Pan American bass saxophones
The Pan American 56M, Bb bass saxophone was a very close cousin to Conn’s 14M. Brian at getasax.com had one in inventory that provides us with a fantastic view of these seldom-seen beasts.
Name on bell: Pan American
Patent #: 1153489
Serial #: 38176
Finish: Silver plated
Tone holes: Drawn & straight
Key touches: MOP
Water key: Yes
Fork Eb: Yes
Bis Bb: No
check out the chart below.
No mention of the Pan American 56M would be complete without Steven Howard’s fantastic review he did. If you haven’t read it yet, what are you waiting for?
1,153,49. Patented Sept. 14, 1915
This is the patent number and date for the Pan American line of instruments. Paul C. Hardy applied for this patent while working for Conn. It is different than what is commonly referred to as the Haynes patent (1,119,954 December 8, 1914), which was actually held by flute maker, William S. Haynes of Boston, and only licensed to Conn. (Something they did on their name-brand horns.)
The Pan American bass shown above that Get A Sax sold, is indeed stamped with this patent number. However, as you will see below, the same is not true for all stencil bass saxophones that Conn produced.
Stencil vs. second line horns
I already have an entire page dedicated to the definition of stencil and second line saxophones on this site. Additionally, I have what is likely the most comprehensive listing of stencil names/manufacturers you will find anywhere—many linking to corresponding images or gallery pages.

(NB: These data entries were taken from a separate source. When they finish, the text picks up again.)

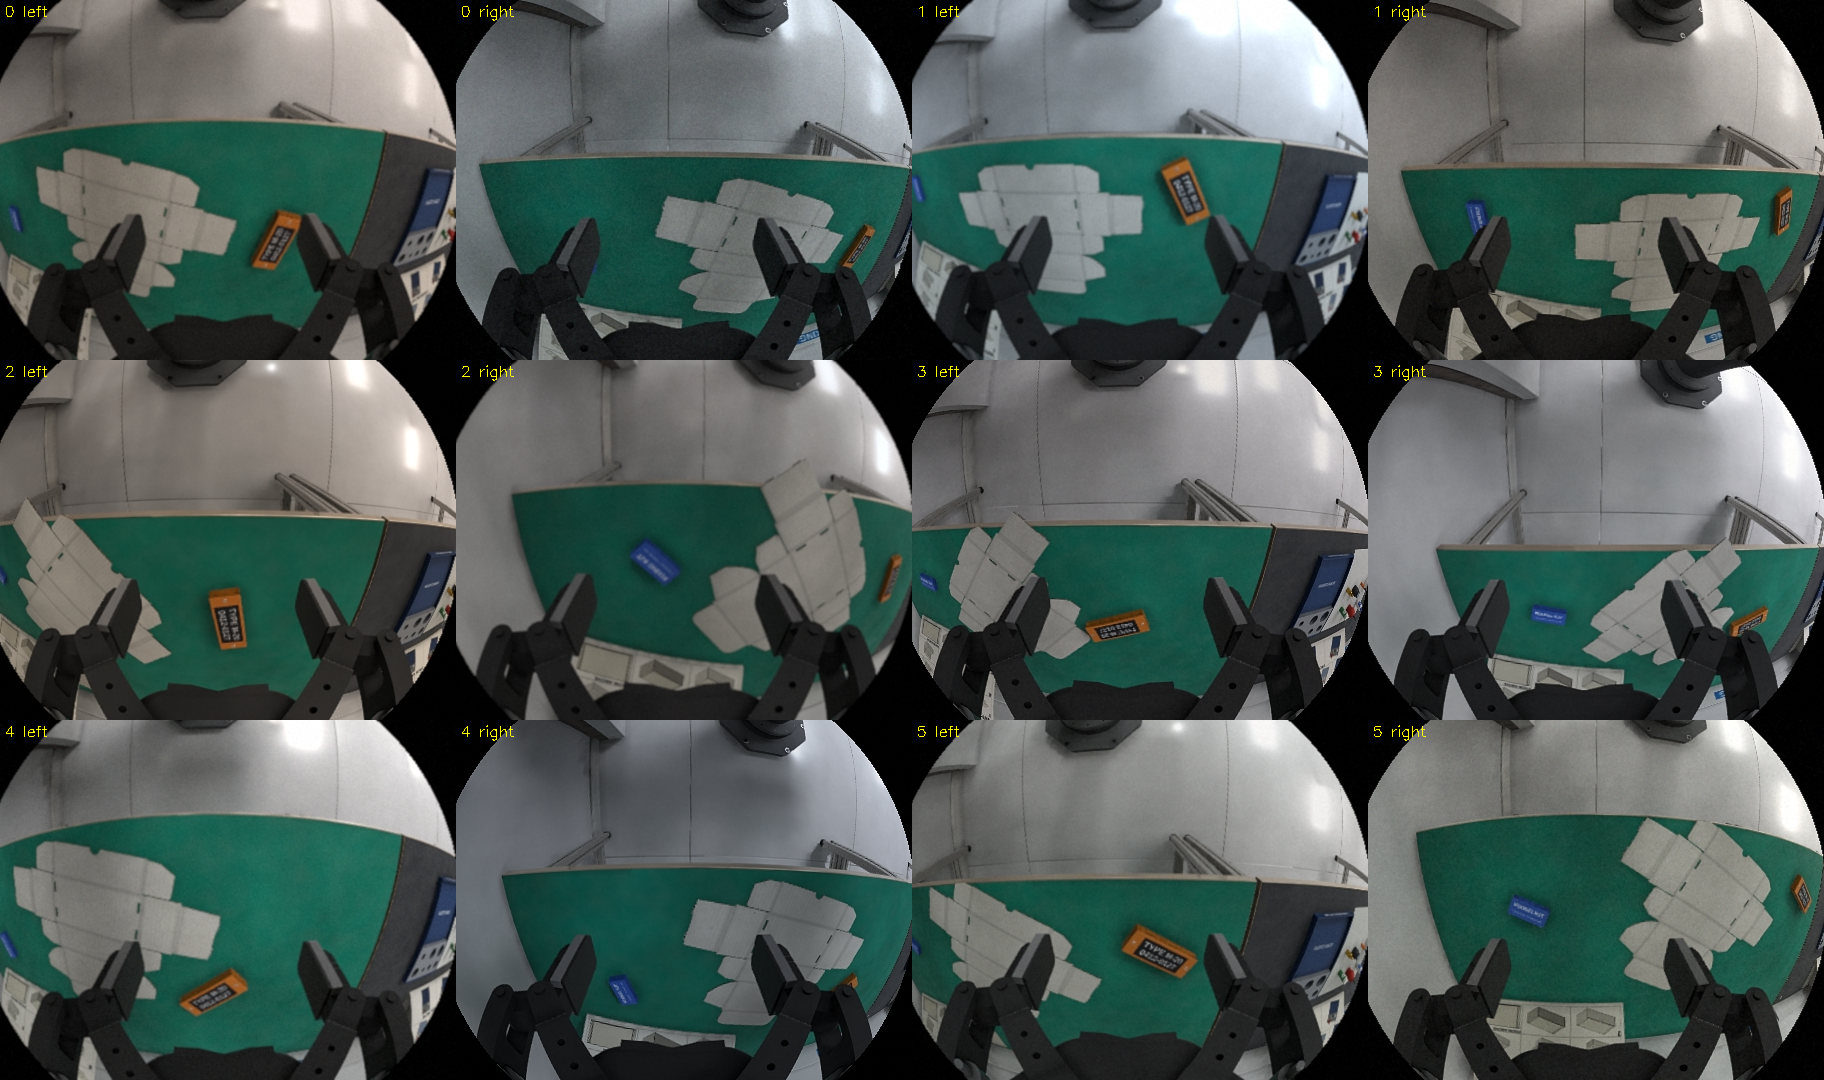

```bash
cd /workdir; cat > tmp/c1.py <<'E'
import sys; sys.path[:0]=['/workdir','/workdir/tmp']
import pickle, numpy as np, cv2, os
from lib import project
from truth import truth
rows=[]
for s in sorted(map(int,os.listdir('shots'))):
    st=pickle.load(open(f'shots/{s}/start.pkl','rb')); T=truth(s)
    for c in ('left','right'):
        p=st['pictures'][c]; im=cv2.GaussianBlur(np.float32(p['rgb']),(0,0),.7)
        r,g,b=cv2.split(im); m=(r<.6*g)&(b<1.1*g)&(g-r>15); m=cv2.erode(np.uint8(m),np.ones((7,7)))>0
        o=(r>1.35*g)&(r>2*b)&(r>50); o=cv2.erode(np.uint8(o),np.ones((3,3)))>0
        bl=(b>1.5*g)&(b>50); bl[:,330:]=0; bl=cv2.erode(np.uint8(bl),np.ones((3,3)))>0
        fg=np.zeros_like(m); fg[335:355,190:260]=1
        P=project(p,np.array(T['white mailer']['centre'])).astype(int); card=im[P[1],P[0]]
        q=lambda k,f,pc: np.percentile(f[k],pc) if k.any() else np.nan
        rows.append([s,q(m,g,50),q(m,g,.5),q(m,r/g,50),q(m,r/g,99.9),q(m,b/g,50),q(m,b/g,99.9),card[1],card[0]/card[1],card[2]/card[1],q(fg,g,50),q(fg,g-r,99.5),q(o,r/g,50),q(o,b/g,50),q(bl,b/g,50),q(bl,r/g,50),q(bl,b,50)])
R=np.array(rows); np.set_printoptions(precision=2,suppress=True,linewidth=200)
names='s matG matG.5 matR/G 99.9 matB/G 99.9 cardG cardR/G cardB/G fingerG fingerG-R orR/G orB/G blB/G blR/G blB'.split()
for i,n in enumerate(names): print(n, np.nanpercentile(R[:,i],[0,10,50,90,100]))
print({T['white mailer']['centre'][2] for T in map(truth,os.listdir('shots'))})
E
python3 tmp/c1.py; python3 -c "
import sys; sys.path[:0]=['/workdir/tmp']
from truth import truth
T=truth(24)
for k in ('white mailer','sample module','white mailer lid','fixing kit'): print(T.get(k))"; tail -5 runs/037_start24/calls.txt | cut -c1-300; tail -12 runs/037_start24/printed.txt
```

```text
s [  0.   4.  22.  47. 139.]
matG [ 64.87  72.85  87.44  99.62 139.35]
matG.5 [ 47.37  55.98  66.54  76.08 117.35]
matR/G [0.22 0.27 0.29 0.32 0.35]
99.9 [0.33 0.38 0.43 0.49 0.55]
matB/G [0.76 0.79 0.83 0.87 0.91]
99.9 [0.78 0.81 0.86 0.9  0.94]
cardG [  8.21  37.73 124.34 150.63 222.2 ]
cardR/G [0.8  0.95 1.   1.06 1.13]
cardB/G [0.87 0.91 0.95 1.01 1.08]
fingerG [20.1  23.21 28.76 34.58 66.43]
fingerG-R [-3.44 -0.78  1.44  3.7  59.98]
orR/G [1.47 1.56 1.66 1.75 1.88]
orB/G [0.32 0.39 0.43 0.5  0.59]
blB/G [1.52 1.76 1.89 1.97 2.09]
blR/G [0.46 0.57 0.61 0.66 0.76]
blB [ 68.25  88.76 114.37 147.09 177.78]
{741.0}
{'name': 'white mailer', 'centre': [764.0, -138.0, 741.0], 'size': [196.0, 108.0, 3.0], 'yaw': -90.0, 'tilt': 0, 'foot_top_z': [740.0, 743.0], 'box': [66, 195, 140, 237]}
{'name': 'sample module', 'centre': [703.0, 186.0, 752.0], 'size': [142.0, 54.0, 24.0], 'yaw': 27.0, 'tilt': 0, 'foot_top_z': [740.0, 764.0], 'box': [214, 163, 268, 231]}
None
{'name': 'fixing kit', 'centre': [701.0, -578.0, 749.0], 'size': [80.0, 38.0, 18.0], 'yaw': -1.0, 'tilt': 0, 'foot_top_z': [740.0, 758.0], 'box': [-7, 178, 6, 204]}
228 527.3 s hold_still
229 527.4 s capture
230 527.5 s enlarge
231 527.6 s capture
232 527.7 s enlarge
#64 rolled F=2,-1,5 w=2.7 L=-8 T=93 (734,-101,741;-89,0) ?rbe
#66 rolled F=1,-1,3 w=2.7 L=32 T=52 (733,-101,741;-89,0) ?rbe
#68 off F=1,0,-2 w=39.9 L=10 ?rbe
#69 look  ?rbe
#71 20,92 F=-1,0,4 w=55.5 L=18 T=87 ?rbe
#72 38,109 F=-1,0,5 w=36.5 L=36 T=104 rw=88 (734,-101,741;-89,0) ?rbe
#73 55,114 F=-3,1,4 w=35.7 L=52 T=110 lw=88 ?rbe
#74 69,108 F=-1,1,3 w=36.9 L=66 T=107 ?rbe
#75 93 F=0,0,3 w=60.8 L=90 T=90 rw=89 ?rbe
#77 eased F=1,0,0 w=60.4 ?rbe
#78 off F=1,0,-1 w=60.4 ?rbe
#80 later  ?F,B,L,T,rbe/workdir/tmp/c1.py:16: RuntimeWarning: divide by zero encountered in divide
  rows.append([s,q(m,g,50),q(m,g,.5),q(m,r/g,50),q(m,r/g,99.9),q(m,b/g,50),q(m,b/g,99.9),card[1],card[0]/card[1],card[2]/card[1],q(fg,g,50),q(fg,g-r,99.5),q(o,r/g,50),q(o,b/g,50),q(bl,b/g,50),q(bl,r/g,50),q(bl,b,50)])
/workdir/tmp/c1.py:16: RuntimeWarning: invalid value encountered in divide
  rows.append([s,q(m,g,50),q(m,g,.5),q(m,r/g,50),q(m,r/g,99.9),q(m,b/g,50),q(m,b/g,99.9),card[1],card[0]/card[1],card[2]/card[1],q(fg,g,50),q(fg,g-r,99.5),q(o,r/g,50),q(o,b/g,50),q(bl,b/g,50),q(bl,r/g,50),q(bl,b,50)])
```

Therefore rather than regurgitate all this information again, I’m just going to quote the relevant highpoints for you here:
Very simply put, a stencil saxophone is a horn that was made by one of the major manufacturers for another company or perhaps a music store. The ordering company would then have their name engraved, or “stenciled”, on the saxophone, and then the horn was sold without any reference to the actual manufacturer….
Second-line horns [were] really student or intermediate level horns made and sold by major saxophone manufacturers under a separate name. While Conn had the Pan American, Buescher had the Elkhart, Martin had the Indiana, and King had the Cleveland.
Source: Stencil Saxes on Bassic Sax
Conn made stencil bass saxophones under a host of different names. The ones I have photos of have been included in the chart below.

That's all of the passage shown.